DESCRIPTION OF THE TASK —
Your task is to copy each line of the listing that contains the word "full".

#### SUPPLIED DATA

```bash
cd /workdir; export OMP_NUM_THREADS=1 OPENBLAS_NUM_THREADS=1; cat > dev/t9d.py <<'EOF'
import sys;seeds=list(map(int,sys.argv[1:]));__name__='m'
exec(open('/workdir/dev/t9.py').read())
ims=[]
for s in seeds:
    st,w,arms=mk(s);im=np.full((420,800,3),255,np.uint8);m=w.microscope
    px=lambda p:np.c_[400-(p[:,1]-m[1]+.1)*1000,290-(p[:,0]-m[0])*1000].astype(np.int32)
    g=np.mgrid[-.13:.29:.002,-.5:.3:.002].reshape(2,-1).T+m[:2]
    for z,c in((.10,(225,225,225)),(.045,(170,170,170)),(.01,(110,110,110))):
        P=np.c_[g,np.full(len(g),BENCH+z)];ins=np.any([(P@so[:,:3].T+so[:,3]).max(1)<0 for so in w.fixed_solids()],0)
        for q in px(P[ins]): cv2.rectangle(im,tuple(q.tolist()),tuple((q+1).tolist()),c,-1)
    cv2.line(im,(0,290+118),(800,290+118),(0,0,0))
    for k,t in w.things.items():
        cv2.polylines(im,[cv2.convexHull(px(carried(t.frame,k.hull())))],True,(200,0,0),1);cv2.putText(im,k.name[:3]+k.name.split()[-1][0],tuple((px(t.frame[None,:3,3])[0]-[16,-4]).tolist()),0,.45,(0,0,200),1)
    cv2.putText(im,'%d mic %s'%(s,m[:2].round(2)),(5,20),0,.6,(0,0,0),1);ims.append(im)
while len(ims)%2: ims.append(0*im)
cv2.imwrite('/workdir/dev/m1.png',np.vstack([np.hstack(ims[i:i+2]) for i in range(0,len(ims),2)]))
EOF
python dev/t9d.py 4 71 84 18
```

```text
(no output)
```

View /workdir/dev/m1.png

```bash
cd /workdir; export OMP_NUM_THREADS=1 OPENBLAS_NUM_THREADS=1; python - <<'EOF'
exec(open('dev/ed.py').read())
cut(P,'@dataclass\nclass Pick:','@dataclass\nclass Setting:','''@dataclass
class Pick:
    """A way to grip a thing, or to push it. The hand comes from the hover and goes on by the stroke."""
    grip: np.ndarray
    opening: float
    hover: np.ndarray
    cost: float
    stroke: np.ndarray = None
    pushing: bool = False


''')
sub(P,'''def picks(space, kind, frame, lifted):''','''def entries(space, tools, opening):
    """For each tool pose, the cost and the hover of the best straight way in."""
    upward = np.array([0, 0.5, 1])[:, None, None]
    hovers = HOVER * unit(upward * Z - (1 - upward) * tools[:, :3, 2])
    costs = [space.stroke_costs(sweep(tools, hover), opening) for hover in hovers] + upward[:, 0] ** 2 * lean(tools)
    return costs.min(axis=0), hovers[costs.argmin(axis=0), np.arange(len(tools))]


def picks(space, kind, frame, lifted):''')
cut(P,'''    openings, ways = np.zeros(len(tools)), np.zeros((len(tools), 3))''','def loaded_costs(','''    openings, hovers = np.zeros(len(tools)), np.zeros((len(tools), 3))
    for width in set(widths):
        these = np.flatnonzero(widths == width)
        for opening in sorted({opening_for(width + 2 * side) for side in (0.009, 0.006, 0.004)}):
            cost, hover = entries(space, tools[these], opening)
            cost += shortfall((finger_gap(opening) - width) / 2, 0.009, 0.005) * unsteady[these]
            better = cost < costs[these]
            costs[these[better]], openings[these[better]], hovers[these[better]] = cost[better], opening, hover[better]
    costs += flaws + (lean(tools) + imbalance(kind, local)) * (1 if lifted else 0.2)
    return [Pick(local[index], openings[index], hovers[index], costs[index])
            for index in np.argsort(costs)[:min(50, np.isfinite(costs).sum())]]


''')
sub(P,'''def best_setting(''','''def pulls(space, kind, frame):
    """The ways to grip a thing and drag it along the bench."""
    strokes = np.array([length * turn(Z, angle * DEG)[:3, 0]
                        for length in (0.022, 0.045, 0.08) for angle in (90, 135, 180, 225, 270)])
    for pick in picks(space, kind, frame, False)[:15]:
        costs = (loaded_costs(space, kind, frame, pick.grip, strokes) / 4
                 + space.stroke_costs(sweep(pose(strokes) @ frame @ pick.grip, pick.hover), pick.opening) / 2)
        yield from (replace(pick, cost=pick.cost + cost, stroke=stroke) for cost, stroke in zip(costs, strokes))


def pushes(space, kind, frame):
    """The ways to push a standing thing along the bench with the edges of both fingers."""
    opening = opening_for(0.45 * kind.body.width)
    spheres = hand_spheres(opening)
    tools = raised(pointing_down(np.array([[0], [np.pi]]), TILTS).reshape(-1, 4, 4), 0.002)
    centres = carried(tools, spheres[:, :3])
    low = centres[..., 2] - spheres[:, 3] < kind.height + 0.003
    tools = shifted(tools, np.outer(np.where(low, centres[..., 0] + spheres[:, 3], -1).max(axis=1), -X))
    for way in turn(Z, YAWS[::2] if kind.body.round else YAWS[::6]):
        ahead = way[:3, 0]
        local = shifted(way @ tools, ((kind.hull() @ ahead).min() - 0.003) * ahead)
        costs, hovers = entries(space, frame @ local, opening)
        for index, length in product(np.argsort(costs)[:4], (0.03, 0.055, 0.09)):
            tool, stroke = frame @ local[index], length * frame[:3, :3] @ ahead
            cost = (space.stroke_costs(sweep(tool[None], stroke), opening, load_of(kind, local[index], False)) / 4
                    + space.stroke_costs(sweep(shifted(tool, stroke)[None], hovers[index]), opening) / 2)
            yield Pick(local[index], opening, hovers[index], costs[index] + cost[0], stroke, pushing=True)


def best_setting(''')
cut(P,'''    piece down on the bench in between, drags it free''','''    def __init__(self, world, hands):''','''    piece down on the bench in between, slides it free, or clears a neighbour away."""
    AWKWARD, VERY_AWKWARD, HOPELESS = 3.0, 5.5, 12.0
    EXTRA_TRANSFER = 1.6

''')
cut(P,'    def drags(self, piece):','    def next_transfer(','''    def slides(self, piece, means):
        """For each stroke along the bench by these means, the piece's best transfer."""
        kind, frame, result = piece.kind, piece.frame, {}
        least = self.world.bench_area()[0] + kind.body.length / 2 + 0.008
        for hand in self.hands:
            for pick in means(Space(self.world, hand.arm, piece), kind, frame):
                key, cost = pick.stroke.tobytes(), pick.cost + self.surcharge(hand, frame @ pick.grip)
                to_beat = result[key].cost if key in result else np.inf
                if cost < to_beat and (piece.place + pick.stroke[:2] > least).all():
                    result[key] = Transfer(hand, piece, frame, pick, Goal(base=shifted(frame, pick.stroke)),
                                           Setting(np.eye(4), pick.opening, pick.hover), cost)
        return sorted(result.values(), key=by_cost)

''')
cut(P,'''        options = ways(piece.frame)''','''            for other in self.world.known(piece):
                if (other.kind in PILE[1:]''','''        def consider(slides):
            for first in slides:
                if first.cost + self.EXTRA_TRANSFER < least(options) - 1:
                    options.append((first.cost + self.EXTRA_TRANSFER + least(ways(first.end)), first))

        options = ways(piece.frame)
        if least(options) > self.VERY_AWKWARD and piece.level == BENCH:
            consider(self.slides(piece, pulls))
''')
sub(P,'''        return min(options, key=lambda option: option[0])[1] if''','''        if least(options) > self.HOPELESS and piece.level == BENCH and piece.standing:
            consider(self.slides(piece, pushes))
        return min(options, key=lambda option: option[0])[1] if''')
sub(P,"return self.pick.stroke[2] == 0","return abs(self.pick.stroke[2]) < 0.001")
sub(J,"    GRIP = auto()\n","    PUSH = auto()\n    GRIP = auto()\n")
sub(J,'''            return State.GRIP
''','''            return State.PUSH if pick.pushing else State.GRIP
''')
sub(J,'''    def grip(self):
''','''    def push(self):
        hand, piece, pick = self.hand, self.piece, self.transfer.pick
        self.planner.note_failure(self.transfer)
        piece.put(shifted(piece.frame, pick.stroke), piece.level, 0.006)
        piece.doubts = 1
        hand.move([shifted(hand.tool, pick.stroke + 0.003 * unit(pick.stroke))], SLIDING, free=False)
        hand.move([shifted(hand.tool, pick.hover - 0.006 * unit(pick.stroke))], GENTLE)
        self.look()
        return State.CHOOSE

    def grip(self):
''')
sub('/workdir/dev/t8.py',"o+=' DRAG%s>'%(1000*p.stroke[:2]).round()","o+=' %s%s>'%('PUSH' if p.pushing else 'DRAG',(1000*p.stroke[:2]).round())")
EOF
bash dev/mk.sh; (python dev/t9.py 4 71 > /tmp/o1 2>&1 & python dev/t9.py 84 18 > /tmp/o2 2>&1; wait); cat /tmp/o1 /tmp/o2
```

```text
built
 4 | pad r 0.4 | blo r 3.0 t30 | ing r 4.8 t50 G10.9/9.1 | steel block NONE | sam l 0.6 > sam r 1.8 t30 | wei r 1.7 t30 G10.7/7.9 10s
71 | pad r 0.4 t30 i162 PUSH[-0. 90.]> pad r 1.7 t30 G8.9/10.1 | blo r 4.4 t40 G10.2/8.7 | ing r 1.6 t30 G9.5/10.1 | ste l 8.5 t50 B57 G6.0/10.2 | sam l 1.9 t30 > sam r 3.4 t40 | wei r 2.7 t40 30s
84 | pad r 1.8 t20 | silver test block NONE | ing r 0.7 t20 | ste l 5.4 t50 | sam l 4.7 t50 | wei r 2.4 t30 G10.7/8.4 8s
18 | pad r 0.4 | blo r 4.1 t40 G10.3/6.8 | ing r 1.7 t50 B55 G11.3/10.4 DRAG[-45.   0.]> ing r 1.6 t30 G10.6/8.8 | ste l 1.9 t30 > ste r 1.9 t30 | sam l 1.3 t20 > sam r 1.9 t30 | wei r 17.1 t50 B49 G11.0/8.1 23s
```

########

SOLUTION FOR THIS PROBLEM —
    st,w,arms=mk(s);im=np.full((420,800,3),255,np.uint8);m=w.microscope
        P=np.c_[g,np.full(len(g),BENCH+z)];ins=np.any([(P@so[:,:3].T+so[:,3]).max(1)<0 for so in w.fixed_solids()],0)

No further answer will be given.